Autor: Karolina
Klimkiewicz
Tytuł: Jeśli tylko...
Wydawnictwo: Novae Res
Ilość stron: 274
Leo
teoretycznie niczym nie różni się od pozostałych ludzi
przechadzających się po świecie. Przecież tak samo jak oni ciężko
pracuje, aby zapewnić sobie lepszy byt w przyszłości, znajduje
czas na spotkania w gronie najbliższych czy przyjaciół oraz stara
się ułożyć życie uczuciowe, chociaż na każdym kroku czyha na
niego wiele pięknookich pokus pragnących go usidlić.
Teoretycznie,
bo w praktyce wygląda to zupełnie inaczej...
Każdy, kto
go doskonale zna, wie, że od dziecięcych lat posiada bowiem pewną
przyjaciółkę, Leilę. Kobieta stanowi dla wszystkich ogromną
zagadkę, ponieważ dotąd nikt nie dostąpił zaszczytu poznania jej
i spędzenia z nią choćby pięciu minut. A nadarzało się przecież
tyle doskonałych okazji, na które otrzymywała zaproszenia od
samego Leo, ale to na nic. Nawet sam mężczyzna niewiele wie o
swojej przyjaciółce, choć stara się na każdym ich spotkaniu tuż
nad brzegiem morza cokolwiek z niej wyciągnąć, lecz ta jedynie
dzieli się z nim swoimi przemyśleniami oraz cennymi radami.
Podczas
jednej z imprez Leo poznaje intrygującą Ninę, która zdaje się
mieć wypisane na czole, iż stanowi jego idealną drugą połówkę.
Mężczyzna praktycznie zaczyna wariować na jej punkcie, jednak jest
jeden istotny kłopot: Leila. Tajemnicza dziewczyna znad brzegu morza
również zajmuje istotne miejsce w jego sercu. Sprawy miłosne
zaczynają się komplikować, a przecież trzeba podjąć właściwą,
dorosłą decyzję.
Co w takiej
sytuacji postąpi Leo? Czy wybierze, z którą z kobiet postanowi
spędzić resztę życia?
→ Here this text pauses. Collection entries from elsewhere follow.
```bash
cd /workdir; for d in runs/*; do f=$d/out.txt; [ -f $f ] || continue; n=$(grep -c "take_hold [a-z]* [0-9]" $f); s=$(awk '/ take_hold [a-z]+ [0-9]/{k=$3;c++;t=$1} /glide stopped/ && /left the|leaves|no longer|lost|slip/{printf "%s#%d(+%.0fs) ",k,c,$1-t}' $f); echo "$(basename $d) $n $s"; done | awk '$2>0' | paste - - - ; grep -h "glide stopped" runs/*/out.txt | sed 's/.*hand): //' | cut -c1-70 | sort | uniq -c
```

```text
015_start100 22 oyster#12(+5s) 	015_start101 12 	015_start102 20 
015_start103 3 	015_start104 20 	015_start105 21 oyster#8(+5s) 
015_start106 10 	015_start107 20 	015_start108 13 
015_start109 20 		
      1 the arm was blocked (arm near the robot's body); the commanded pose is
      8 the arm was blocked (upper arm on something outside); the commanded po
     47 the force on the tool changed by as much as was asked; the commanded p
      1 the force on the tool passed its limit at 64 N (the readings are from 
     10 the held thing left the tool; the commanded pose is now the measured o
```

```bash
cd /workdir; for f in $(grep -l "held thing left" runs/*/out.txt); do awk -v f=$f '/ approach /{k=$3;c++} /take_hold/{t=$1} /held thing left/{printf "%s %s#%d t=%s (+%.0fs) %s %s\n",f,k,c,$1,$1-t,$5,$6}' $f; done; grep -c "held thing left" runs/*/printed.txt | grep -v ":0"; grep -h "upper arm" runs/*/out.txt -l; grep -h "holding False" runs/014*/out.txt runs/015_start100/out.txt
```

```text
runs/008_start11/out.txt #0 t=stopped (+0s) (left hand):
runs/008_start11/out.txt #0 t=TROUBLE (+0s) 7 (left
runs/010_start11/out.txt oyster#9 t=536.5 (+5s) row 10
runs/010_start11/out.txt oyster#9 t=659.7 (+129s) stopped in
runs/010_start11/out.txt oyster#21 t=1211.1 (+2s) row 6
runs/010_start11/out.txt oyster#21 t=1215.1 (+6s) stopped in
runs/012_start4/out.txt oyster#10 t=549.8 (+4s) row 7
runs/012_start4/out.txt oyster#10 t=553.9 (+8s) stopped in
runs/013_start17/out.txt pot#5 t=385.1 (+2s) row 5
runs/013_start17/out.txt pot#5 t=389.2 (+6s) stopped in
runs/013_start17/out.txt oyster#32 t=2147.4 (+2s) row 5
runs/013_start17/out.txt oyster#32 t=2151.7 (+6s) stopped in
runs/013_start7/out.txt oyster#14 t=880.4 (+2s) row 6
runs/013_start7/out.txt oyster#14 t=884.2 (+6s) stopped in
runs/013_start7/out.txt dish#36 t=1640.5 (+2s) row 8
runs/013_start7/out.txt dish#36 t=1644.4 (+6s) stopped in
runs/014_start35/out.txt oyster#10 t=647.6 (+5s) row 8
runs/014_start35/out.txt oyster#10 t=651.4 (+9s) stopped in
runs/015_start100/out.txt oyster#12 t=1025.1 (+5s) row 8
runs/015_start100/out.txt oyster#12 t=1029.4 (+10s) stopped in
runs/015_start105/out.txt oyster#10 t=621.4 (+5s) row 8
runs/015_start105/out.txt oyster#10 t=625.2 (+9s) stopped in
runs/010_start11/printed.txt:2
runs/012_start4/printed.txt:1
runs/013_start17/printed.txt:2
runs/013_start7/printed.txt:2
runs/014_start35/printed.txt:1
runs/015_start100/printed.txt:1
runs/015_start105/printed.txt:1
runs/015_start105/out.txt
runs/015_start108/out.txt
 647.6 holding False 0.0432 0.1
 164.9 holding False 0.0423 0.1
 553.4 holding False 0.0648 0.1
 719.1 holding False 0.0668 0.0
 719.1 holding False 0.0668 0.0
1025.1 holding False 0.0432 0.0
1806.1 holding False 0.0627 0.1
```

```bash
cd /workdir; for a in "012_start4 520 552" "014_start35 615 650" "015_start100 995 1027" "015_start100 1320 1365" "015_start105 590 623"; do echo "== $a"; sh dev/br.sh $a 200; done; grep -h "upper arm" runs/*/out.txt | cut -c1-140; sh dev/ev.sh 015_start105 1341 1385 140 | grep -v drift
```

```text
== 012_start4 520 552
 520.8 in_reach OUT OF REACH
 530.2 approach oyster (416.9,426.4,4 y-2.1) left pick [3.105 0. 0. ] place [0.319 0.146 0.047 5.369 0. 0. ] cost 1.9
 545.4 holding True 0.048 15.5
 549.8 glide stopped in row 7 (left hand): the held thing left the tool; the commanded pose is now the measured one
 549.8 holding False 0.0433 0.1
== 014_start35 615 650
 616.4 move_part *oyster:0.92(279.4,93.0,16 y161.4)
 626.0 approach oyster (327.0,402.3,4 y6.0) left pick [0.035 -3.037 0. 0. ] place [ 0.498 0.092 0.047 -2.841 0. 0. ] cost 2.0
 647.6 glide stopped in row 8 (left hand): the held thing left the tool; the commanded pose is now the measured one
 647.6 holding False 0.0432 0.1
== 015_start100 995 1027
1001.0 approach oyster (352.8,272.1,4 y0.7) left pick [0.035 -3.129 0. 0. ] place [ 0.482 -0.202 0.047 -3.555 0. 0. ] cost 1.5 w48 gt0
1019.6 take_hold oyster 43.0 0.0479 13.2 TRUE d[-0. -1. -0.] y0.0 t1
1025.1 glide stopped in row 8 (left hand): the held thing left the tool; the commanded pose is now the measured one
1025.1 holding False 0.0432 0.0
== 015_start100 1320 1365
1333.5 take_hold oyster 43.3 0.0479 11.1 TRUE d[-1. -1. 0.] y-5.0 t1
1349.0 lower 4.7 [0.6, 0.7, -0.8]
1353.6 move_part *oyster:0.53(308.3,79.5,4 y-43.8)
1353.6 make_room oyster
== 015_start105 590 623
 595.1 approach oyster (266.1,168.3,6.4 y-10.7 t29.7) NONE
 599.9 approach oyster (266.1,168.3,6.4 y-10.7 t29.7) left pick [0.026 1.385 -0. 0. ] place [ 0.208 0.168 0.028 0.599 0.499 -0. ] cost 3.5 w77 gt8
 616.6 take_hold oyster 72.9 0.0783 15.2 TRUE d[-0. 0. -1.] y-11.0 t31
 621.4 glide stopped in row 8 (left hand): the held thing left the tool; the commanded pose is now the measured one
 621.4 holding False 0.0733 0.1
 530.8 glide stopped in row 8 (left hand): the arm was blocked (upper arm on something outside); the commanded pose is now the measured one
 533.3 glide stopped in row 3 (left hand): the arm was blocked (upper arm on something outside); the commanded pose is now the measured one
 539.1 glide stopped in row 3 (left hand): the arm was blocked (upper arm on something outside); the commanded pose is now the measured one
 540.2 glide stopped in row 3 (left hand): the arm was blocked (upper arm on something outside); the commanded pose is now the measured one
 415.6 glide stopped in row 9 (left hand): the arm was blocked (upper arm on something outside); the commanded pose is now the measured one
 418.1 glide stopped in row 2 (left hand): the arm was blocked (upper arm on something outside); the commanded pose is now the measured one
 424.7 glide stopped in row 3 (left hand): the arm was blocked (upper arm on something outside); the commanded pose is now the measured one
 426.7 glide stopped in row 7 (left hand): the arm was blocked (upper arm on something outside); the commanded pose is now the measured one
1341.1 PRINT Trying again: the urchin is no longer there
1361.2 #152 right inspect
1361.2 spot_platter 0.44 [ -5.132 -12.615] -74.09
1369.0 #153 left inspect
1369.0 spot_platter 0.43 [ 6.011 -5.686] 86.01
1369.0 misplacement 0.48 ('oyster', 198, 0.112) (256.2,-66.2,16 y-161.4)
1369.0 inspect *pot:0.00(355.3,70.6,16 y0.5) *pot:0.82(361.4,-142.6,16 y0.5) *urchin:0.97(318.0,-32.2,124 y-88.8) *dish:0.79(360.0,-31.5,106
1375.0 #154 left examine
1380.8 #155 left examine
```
A może będzie na tyle zachłanny, że nie
pozwoli żadnej z nich odejść? I co się stanie, kiedy mężczyzna
odkryje, że Leila skrywa ogromny sekret, które w jakiś sposób
dotyczy również i jego? I czy w końcu znajdzie odpowiedź na
zadawane przez cały czas pytanie: Czym tak dokładnie jest miłość?
„Czym jest
miłość?” – to niewinnie wyglądające pytanie zadaje sobie
praktycznie każdy, wliczając również tych, którzy na co dzień
posługują się słowami ściśle powiązanymi ze sferą uczuciową,
a mianowicie kocham cię. Z takim samym problemem boryka się Leo,
główny bohater [Jeśli tylko...], gdzie jego problemy sercowe
zaczynają wymykać mu się spod kontroli. Z jednej strony jest
oczarowany Niną, przepiękną i mądrą rudowłosą damą, poznaną
podczas swojej imprezy urodzinowej, kiedy z drugiej czai się
przyjaciółka od dziecięcych lat, równie powalająca urodą i
intelektem czarnowłosa Leila. Obie kobiety sprawiają, że mężczyzna
nie potrafi o nich zapomnieć, a przecież granie na dwa fronty nie
przystoi komuś, kto pragnie stabilizacji. Przyglądałam się tym
zawirowaniom bohatera ze szczyptą ciekawości, powoli prowadzącej
mnie przed oblicze samego władcy Piekieł. Zastanawiałam się,
jakich wyborów dokona i czy każdy ruch zostanie przez niego
dokładnie przemyślany. Niestety Leo dość często działał po
omacku, tworząc komplikację za komplikacją, a mi dostarczając
powodów do chwytania się za głowę. Ale chwila, moment... przecież
ta książka nie jest jedynie o miłości! Przecież prawie co rusz
przyszło mi się mierzyć z filozoficznymi postrzeżeniami na temat
ludzkiej egzystencji, panoszących się w niej emocji, przejmujących
nad nią kontrolę uczuć czy otaczającego nas świata. Wiele z nich
trafiało w samo sedno, dawało powód do refleksji, przez co sama
zaczynałam się nad tym wszystkim zastanawiać. Kiwałam wtedy
główką niczym te słynne pieski towarzyszące kierowcom autobusów
w trasie, aczkolwiek co za dużo, to niezdrowo. Czasami udawało mi
się przez to zapomnieć, czym tak naprawdę zajmuje się Leo, a
przecież jego zawód wymaga skupienia oraz rozsądnego podejmowania
decyzji, kiedy on sam nie dawał sobie rady nawet przy najprostszych
czynnościach. Także tajemnica unosząca się nad sylwetką damy
znad brzegu morza nie dawała mi spokoju (w sensie pozytywnym, rzecz
jasna), ale – niestety – całej prawdy o niej domyśliłam się
nad wyraz szybko. Nie powiem, zostało to kreatywnie ukazane i wielu
może mieć problem z rozwikłaniem tej zagadki, ale ja i mój żądny
mocniejszych akcentów umysł nie doczekaliśmy się wspaniałej
niespodzianki. To tak mnie zasmuciło, że porzucam swoje uprzedzenia
do czułości i poproszę o takie miśkowate przytulenie. Tak w
ramach pocieszenia. Czy jest ktoś chętny wspomóc czerwonowłosą
blogerkę?
Kolejnym
przykrym aspektem książki są... literówki. Tak, ta zmora panoszy
się jak mało kto, przez co powoduje wiele przykrych komplikacji.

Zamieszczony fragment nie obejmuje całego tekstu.